Kusch, Polykarp (1911-1993), a German-born American physicist, made the first precise measurement of the magnetic properties of the electron, the negatively charged particle that forms the outer parts of all atoms. Kusch found that the electron’s magnetism differed from theoretical predictions of the time, and his work stimulated improvements in the theories of how matter and radiation interact. For this work, Kusch was awarded half of the 1955 Nobel Prize for physics. The other half was awarded to American physicist Willis Lamb (see Lamb, Willis Eugene ).
Kusch was born in Blankenburg, Germany and, in 1912, went to live in the United States with his family. He became a U.S. citizen in 1922. He studied at Case Institute of Technology (now part of Case Western Reserve University) in Cleveland, and received his Ph.D. at the University of Illinois in 1936. He taught briefly at the University of Minnesota before beginning a long teaching career at Columbia University in New York City. He remained at Columbia until 1972, when he became professor of physics at the University of Texas.

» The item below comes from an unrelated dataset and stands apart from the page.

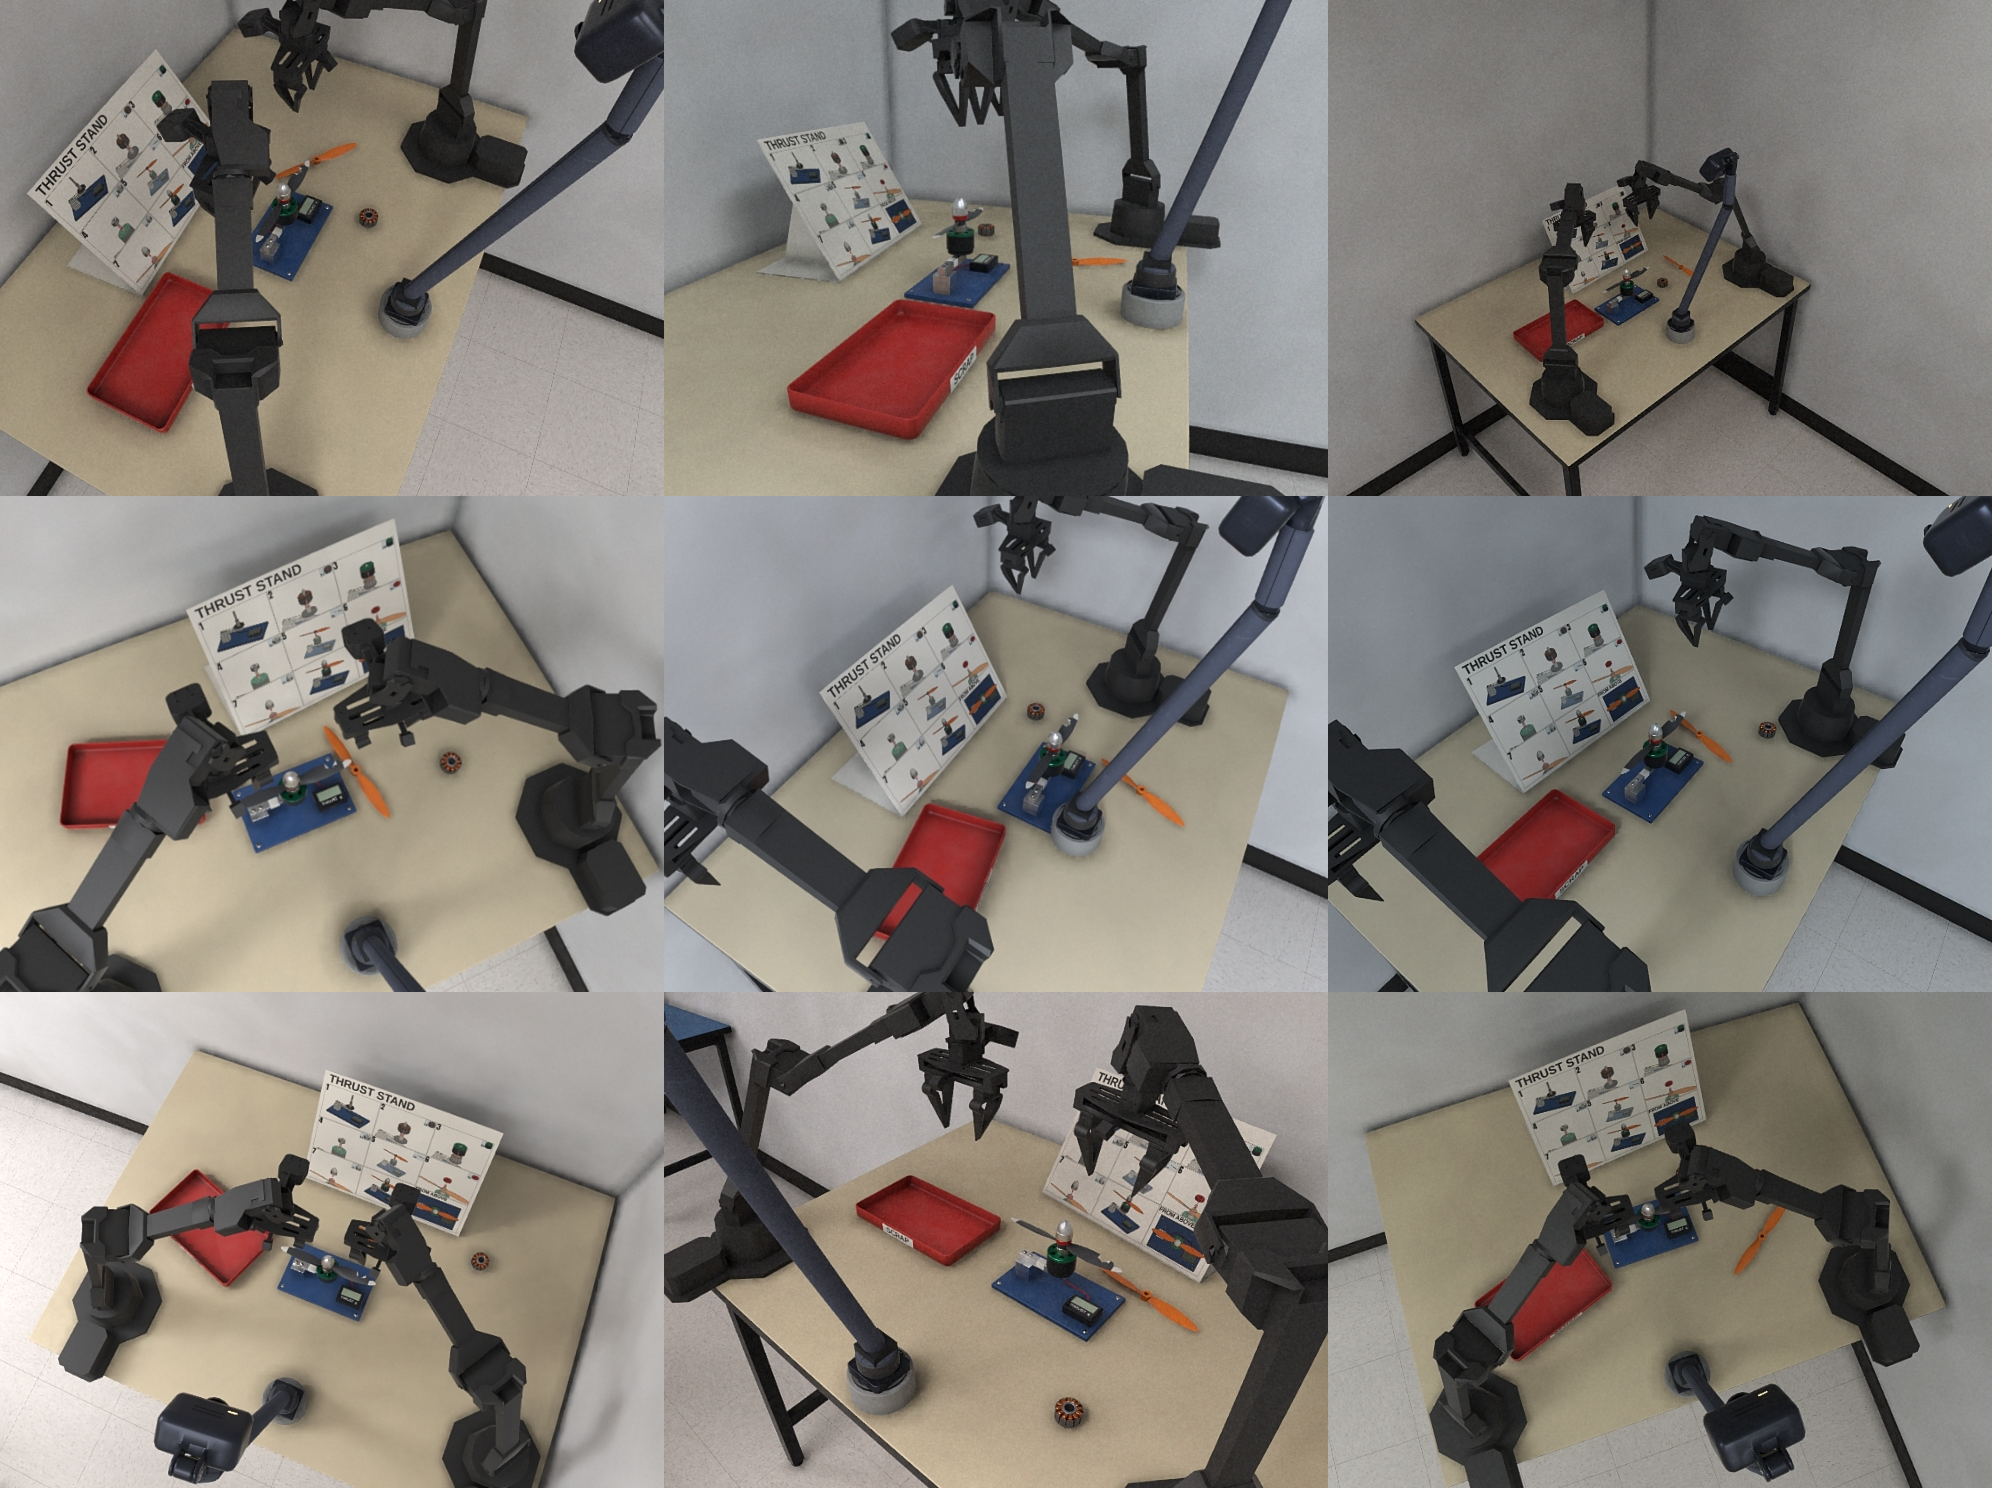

At Columbia, Kusch did the work that was to gain him his Nobel Prize, collaborating with Austrian-American physicist Isidor Rabi, already a Nobel prizewinner (see Rabi, Isidor Isaac ). Kusch measured the magnetic properties of hydrogen molecules by firing beams of them through strong magnetic fields and seeing by how much their paths were bent. From this process, he was able to calculate the magnetism of the hydrogen atom’s single electron.
At about the same time, Willis Lamb, using an entirely different method, produced a similar value for the magnetism of the electron. The new knowledge stimulated theoretical physicists to develop an improved theory of the electromagnetic interactions of matter, a subject called quantum electrodynamics.